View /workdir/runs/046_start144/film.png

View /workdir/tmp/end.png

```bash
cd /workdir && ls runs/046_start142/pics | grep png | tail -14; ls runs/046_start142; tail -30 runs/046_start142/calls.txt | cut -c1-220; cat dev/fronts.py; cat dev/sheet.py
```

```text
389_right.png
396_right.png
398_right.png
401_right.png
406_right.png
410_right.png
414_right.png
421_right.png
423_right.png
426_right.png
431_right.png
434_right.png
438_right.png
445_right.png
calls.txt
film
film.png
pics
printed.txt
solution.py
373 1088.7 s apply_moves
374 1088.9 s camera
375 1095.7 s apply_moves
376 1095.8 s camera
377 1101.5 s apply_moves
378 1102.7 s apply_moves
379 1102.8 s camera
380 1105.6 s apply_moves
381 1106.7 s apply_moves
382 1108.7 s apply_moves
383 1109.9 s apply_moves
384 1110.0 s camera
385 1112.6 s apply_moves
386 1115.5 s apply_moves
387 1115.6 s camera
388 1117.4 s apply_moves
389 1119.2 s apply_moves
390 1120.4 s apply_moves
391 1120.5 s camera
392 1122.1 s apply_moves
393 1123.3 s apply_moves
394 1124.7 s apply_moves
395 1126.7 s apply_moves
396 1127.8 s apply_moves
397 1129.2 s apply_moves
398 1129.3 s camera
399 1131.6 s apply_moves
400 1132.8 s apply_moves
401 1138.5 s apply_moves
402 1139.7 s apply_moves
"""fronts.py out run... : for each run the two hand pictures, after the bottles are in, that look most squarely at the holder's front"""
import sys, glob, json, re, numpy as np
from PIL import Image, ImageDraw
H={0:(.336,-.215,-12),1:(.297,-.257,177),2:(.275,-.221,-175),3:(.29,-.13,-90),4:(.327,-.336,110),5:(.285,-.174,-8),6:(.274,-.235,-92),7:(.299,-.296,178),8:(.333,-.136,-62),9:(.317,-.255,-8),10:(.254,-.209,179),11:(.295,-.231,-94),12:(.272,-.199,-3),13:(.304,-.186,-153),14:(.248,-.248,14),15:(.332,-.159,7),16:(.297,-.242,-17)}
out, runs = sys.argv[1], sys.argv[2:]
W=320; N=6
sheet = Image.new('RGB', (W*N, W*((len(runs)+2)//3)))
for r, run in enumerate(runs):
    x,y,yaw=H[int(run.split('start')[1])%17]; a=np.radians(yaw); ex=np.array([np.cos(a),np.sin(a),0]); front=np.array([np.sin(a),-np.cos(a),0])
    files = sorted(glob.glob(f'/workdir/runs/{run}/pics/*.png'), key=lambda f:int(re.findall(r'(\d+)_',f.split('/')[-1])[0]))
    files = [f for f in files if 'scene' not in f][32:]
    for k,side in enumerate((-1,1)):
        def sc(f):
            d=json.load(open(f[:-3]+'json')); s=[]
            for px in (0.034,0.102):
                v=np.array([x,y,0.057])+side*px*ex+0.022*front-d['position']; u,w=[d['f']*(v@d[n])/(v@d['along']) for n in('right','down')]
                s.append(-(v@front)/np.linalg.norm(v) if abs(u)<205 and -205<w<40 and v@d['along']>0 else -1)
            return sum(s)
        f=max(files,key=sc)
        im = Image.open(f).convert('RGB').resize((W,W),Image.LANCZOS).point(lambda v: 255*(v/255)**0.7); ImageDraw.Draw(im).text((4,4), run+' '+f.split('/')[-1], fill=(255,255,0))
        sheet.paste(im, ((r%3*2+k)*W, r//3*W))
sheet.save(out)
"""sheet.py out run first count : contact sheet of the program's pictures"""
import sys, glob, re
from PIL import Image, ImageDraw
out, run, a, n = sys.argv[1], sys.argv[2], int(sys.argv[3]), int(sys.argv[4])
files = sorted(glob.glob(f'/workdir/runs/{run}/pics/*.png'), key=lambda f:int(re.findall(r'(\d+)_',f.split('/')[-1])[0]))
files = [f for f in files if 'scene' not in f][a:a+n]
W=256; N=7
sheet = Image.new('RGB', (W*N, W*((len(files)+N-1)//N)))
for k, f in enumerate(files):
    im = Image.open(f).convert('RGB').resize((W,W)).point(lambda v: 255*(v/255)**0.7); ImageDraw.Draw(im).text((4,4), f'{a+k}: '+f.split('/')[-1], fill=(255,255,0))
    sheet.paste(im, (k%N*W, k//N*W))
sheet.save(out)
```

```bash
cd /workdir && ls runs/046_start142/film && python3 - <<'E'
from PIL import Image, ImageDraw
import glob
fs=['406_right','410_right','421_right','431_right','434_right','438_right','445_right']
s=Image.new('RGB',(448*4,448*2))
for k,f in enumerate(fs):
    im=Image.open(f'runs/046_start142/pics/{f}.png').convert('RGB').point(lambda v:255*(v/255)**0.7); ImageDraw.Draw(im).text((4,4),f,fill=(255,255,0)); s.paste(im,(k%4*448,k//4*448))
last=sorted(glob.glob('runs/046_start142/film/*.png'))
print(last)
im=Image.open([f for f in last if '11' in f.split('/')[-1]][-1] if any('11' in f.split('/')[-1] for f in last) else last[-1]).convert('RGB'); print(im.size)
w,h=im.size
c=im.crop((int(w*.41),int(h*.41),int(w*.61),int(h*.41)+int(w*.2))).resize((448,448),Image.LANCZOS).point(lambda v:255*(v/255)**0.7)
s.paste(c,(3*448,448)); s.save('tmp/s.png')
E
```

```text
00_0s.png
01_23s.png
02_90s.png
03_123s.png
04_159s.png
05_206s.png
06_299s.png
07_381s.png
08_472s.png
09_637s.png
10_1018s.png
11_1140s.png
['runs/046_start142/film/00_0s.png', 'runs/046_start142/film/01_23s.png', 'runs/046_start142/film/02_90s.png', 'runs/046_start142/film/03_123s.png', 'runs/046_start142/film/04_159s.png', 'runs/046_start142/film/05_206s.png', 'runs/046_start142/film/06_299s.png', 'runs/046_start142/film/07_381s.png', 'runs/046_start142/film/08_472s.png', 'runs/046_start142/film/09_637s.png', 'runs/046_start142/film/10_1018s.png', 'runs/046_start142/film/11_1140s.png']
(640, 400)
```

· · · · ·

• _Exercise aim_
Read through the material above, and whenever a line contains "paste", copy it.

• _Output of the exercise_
        sheet.paste(im, ((r%3*2+k)*W, r//3*W))
    sheet.paste(im, (k%N*W, k//N*W))
    im=Image.open(f'runs/046_start142/pics/{f}.png').convert('RGB').point(lambda v:255*(v/255)**0.7); ImageDraw.Draw(im).text((4,4),f,fill=(255,255,0)); s.paste(im,(k%4*448,k//4*448))
s.paste(c,(3*448,448)); s.save('tmp/s.png')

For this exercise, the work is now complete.